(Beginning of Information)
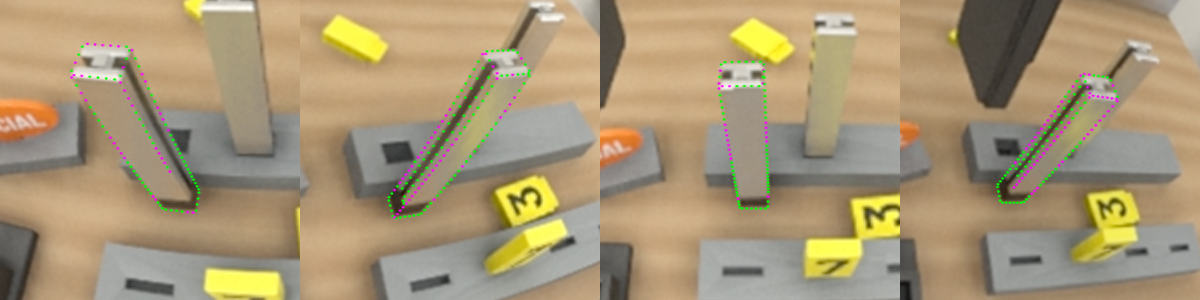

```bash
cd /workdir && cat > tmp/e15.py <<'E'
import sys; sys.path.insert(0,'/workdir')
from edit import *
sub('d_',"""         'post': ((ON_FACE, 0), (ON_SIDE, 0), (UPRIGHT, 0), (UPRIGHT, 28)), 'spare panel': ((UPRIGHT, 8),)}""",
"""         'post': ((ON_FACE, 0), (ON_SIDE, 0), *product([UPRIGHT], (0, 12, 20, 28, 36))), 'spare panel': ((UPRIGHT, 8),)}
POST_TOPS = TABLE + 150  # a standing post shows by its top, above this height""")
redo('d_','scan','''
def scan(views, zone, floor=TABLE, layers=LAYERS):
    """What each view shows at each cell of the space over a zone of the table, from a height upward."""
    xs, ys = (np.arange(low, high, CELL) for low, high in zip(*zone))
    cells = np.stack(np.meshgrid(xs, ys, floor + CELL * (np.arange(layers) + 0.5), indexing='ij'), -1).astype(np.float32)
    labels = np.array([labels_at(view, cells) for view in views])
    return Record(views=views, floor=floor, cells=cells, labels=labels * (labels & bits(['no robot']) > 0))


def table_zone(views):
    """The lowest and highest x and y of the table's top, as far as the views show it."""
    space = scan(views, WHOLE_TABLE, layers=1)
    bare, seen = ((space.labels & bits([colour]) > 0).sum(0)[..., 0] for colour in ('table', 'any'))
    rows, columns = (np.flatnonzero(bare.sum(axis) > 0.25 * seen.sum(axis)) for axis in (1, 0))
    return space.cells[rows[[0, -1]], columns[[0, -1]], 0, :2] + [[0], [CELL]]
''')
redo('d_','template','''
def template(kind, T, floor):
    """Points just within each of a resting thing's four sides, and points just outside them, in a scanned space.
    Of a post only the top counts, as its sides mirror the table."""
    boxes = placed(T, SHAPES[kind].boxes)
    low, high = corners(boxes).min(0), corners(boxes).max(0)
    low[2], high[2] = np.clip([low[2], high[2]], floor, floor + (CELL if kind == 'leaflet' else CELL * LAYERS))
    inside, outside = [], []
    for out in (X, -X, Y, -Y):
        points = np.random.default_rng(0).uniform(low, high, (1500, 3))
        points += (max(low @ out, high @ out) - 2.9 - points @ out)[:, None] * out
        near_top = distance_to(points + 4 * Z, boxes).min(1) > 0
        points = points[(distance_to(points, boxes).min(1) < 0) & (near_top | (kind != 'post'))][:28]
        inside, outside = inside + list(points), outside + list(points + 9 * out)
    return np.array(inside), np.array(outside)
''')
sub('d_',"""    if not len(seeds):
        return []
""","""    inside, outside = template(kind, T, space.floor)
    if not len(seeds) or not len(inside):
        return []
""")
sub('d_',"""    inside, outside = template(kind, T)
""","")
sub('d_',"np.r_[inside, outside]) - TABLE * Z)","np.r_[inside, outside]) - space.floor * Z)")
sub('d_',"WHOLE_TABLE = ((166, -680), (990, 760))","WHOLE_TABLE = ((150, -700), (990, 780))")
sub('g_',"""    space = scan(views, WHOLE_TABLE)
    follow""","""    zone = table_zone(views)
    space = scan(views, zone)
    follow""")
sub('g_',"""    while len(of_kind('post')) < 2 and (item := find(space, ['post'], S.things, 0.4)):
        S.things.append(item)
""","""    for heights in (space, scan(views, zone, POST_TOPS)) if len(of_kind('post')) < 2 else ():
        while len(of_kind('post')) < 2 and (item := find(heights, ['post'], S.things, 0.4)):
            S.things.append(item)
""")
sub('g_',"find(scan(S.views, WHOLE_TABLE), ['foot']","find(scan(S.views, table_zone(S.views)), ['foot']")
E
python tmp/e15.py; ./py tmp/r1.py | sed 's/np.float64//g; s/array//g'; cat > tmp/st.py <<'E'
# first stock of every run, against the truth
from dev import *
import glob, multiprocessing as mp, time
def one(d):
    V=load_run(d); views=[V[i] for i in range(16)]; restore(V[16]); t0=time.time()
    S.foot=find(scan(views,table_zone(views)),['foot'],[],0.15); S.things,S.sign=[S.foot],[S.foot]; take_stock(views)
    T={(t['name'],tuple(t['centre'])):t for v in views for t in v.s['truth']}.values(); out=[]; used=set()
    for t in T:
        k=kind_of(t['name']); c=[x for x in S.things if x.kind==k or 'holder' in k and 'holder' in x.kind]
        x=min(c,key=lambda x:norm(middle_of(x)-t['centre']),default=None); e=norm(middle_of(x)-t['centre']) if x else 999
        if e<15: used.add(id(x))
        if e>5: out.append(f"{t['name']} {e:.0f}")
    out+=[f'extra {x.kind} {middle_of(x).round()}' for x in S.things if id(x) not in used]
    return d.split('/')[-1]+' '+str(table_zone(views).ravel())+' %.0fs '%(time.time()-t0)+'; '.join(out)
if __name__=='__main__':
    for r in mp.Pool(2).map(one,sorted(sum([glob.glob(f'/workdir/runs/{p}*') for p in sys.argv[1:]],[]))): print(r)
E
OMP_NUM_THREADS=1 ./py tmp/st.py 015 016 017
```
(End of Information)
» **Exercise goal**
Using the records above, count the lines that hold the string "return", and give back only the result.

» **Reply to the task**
6